Nay but, O man, who art thou that repliest against God? Shall the thing formed say to him that formed it, Why hast thou made me thus? Hath not the potter power over the clay, of the same lump to make one vessel unto honour, and another unto dishonour?

Paul reminds us that we are not in a position to question our Creator. The Creator has a right to create as he sees fit. He has the right to take clay from the same lump and create one vessel that will be honored while creating another vessel that will be dishonored. At this point we must pause to affirm our belief in the goodness of God.

If God is good, then we must trust that his decisions are good.

He has a good purpose in all that he does, even when his purposes collide with the expectations of our humanistic thinking. We tend to elevate ourselves so that we are all but equal with God. We tend to forget that God is our all-powerful Creator and that we have rebelled against him. Paul puts us in our proper place with his answer to our question.But Paul also provides further explanation of why God creates vessels unto dishonor. He does it to display his wrath against sin. He does it to reveal his power over evil. Yet God is not pleased with the existence of evil. He endures with much longsuffering the vessels of wrath. Though it is true that they play a role in the overarching purposes of God, God is not pleased with their sin. God is responsible for their creation and destruction, but they themselves are responsible for their sin.On the other hand, why does God create vessels of mercy? Paul explains that God personally prepares them in order to display the riches of his glory through their salvation. They themselves are responsible for their sin, but God is responsible for their salvation.

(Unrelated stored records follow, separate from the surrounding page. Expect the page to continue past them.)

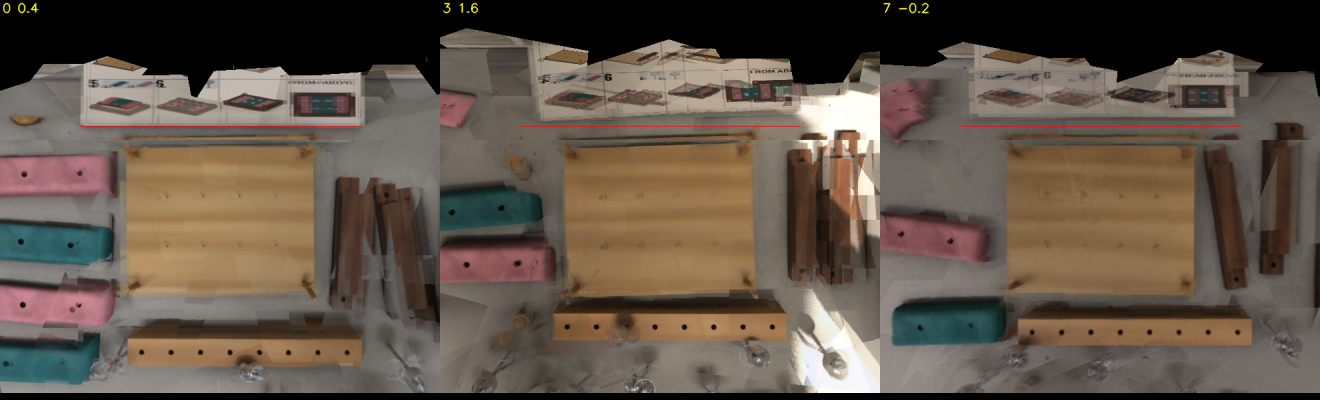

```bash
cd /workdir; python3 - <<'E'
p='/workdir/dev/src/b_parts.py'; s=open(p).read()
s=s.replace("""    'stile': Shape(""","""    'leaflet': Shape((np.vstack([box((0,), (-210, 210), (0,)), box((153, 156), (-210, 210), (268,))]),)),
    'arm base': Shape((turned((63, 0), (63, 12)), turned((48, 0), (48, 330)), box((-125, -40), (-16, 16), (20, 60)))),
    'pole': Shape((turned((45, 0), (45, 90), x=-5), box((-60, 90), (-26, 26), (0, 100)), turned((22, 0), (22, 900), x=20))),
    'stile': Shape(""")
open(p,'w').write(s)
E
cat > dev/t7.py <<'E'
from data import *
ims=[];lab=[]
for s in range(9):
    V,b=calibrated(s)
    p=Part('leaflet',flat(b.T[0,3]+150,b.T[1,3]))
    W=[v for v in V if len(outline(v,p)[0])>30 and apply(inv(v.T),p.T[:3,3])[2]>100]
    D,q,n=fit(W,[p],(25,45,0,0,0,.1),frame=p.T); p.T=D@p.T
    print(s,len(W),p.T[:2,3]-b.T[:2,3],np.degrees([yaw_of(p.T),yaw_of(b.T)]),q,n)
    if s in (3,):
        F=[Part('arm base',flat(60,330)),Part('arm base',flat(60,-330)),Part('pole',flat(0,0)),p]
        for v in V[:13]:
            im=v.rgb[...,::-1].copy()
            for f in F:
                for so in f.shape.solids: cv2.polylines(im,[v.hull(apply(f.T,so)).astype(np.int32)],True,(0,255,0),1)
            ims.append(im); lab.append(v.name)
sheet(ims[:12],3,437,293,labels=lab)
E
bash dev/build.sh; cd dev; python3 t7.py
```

Salvation Is By Grace Through Faith

How do all these considerations relate back to Paul's original concern at the outset of this chapter? Paul has demonstrated that God is sovereign over the salvation of the Jewish people. The fact that many Jews were lost through their rejection of the Messiah did not nullify or contradict the purposes of God. Paul goes on to say that these considerations apply not only to the salvation of Jews, but also to the salvation of Gentiles. The vessels of mercy are “even us, whom he hath called, not of the Jews only, but also of the Gentiles” (verse 24). Paul then quotes from several Old Testament passages in order to prove that God had always purposed to bring in many Gentiles while many Jews would fall away.

Paul explains that many Gentiles obtained salvation because they sought it through faith in Jesus Christ (verse 30). Many Jews did not obtain salvation because they sought it by the works of the law (verses 31-32). Many Jews saw Jesus as an offense rather than a Savior, and they stumbled. But many Gentiles believed on him as the Son of God, and the promise of God is that “whosoever believeth on him shall not be ashamed” (verse 33).

Are you trusting in Jesus Christ as your Savior? If so, you will not be ashamed. The God who is sovereign over salvation has promised that those who come to Christ for mercy will find it. His purposes regarding the salvation of sinners cannot be thwarted, so you can safely trust in his promise to those who have faith in his Son.